All’illegittimità di un ‘provvedimento di revoca’ non corrisponde automaticamente la legittimità dell’atto che era stato revocato. 

C.g.a. 7 aprile 2021, n. 295 – Pres. De Nictolis, Est. Modica de Mohac

      Dall’accertamento, con sentenza passata in giudicato, della illegittimità della revoca di un piano di lottizzazione non consegue l’automatico accertamento della colpa in capo all’amministrazione che aveva adottato il piano, ove l’annullamento sia stato disposto per difetto di motivazione e non perché sia stata valutata la legittimità della condotta che aveva portato all’adozione del piano stesso.

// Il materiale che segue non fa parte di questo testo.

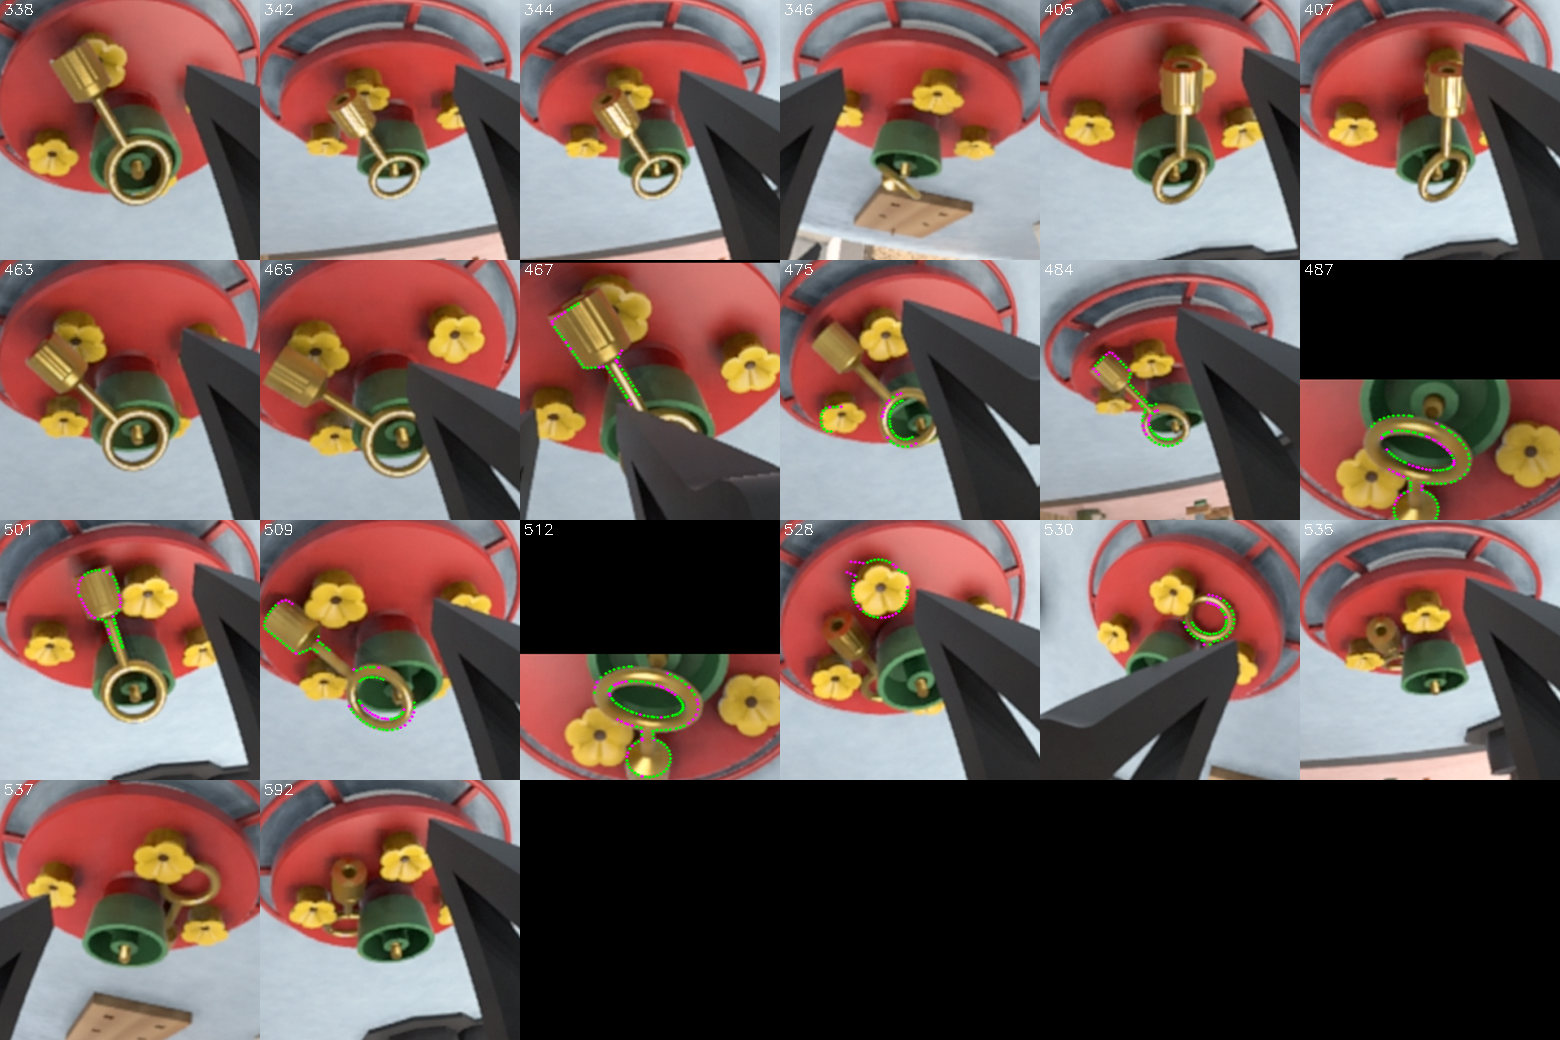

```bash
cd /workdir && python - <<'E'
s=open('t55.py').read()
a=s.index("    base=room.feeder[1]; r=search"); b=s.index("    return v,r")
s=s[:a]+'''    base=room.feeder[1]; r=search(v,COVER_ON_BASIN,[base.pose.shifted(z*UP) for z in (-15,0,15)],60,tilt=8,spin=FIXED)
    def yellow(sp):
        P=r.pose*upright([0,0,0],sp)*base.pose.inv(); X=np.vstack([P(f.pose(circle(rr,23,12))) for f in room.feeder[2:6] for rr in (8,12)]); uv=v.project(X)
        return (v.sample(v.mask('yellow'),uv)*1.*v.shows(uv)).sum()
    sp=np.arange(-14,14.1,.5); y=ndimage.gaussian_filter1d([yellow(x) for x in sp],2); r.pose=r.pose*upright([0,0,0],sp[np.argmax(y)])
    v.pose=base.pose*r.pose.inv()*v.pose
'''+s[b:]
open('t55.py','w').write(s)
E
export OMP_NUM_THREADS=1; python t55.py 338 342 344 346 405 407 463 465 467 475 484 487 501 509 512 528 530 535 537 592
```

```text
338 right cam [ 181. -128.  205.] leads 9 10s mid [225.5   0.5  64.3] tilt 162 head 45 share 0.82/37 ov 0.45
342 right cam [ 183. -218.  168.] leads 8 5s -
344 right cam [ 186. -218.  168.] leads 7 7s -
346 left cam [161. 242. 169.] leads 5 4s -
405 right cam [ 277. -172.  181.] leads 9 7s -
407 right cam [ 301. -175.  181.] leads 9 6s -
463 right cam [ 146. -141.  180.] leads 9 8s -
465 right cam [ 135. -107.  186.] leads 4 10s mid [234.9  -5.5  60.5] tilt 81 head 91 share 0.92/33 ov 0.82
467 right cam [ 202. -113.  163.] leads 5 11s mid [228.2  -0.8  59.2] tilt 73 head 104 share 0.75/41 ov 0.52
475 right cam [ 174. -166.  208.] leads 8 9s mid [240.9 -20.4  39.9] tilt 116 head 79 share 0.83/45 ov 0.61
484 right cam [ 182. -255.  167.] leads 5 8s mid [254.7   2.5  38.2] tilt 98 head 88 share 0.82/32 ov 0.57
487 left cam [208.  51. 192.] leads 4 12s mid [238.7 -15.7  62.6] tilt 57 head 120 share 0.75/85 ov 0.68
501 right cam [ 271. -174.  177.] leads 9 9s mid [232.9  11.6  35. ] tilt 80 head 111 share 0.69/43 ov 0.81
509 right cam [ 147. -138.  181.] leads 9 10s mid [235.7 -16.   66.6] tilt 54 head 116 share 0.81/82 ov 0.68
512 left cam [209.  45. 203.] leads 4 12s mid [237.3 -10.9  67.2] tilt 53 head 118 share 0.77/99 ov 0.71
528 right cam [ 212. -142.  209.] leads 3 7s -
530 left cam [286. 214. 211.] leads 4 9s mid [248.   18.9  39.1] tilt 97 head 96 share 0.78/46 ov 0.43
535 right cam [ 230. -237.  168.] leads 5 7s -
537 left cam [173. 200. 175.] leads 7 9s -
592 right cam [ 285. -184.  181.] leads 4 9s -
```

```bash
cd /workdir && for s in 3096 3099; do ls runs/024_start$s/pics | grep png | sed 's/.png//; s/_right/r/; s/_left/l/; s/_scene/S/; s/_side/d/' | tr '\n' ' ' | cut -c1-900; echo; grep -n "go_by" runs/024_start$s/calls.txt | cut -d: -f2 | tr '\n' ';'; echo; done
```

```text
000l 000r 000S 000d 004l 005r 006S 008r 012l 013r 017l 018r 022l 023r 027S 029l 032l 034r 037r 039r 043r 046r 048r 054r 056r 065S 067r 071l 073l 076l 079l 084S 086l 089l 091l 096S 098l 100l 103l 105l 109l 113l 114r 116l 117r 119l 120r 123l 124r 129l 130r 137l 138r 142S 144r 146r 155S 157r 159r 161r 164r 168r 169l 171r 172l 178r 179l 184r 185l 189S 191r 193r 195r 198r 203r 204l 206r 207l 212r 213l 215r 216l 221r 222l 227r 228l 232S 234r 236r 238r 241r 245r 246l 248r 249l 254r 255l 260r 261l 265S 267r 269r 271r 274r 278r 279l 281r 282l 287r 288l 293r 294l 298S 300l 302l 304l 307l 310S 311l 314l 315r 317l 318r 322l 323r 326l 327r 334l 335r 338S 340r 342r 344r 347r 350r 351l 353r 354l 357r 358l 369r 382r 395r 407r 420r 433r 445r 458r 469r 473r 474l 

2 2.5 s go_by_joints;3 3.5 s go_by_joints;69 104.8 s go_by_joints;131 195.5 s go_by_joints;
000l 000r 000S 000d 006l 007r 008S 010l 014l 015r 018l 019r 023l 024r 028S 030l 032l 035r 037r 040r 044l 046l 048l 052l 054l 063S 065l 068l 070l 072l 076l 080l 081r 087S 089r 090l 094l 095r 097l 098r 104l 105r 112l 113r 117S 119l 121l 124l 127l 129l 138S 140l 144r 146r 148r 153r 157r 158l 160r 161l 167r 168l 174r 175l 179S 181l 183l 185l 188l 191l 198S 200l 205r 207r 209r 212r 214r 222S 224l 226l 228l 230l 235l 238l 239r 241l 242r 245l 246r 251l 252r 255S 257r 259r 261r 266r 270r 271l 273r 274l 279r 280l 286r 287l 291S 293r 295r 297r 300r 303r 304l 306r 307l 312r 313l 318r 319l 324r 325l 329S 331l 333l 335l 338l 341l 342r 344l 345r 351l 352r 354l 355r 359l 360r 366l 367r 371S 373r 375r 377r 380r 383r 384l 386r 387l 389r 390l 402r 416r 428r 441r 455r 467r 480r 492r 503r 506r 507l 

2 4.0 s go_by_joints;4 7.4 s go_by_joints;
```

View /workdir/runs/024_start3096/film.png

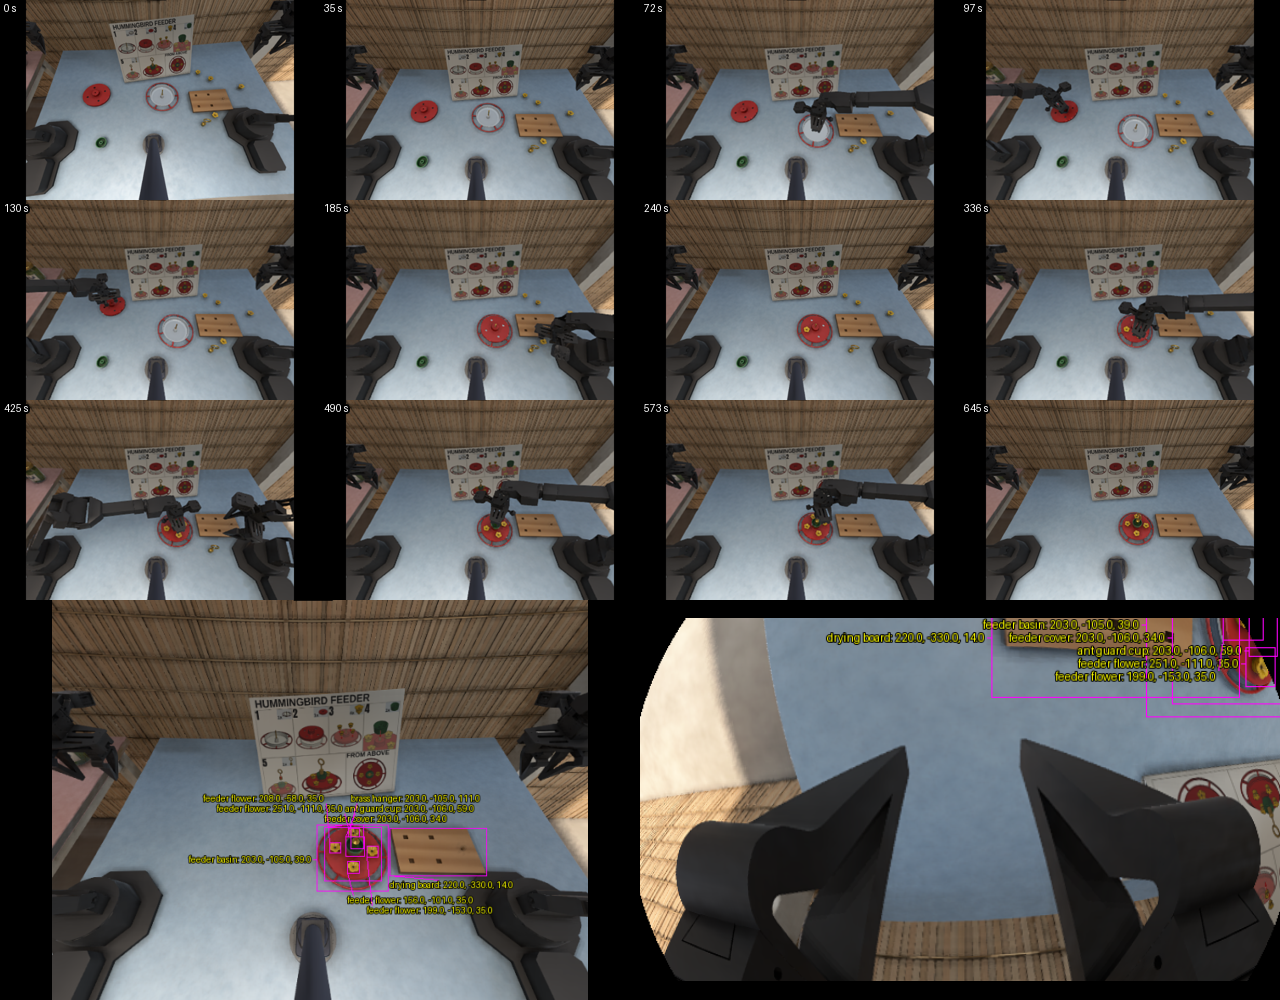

Ha chiarito il C.g.a. che la sentenza che aveva dichiarato l’illegittimità della revoca del piano di lottizzazione non si era spinta anche ad affermare la “colpa” dell’Amministrazione.
Il Giudice si è, infatti, limitato all’analisi del motivo di gravame volto a sindacare l’atto oggetto del suo scrutinio (id est, il provvedimento di revoca del piano di lottizzazione) sotto il profilo – il primo nell’ordine logico – della c.d. “violazione di legge”. Avendo accertato che l’Amministrazione aveva fatto un uso errato delle norme regionali e nazionali in tema di “misure di salvaguardia” (pretendendo di applicarle anche prima della formale adozione del nuovo strumento urbanistico), ha ritenuto tale vizio “assorbente” e dunque sufficiente per pervenire all’annullamento del provvedimento.
E poiché l’annullamento “per violazione di legge” di un provvedimento amministrativo non implica – di regola – alcun esame sulla “colpa” dell’Amministrazione che lo ha posto in essere (accertamento necessario per i soli giudizi risarcitori), è evidente che la “questione della colpa” non è (né può essere ritenuta) rimasta “assorbita” nel giudicato che ha sancito la illegittimità della revoca.
Il C.g.a. ha inoltre aggiunto che affermare l’illegittimità di un ‘provvedimento di revoca’ di un atto amministrativo non significa in alcun modo affermare automaticamente (o implicitamente) anche – e per relativo converso – la legittimità dell’atto che era stato revocato.
È noto, infatti, che la regola – tipica dei processi ordinari – secondo cui il giudicato “assorbe il dedotto ed il deducibile” (chiudendo pertanto ogni questione, anche se non trattata), non opera in sede di giurisdizione generale di legittimità; e che comunque nel c.d. processo amministrativo di annullamento ben può accadere (ed accade sovente, fisiologicamente) che il Giudice – la cui attività giurisdizionale è fortemente condizionata dai motivi di gravame introdotti dalla parte ricorrente e comunque dalle domande delle parti – finisca per soffermarsi ad esaminare esclusivamente l’atto (e cioè la legittimità del provvedimento), senza spingere la sua conoscenza sull’intero “rapporto” (emergente dalla controversia) fra cittadino ed Amministrazione.
​​​​​​​Da tutto quanto fin qui osservato deve concludersi che l’accoglimento della domanda giudiziale di annullamento della delibera commissariale di revoca del piano di lottizzazione dell’area di proprietà della società appellante non ha affatto sancito (e men che mai con efficacia di giudicato) la piena legittimità della delibera con cui il piano di lottizzazione era stato (illo tempore) approvato (prima che venisse revocato); né, dunque e comunque, la colpevolezza della condotta del Commissario straordinario (o della Amministrazione commissariale, così può essere e sarà in seguito definita per distinguerla dalla Amministrazione comunale agente in via ordinaria) nell’aver proceduto alla revoca di tale delibera.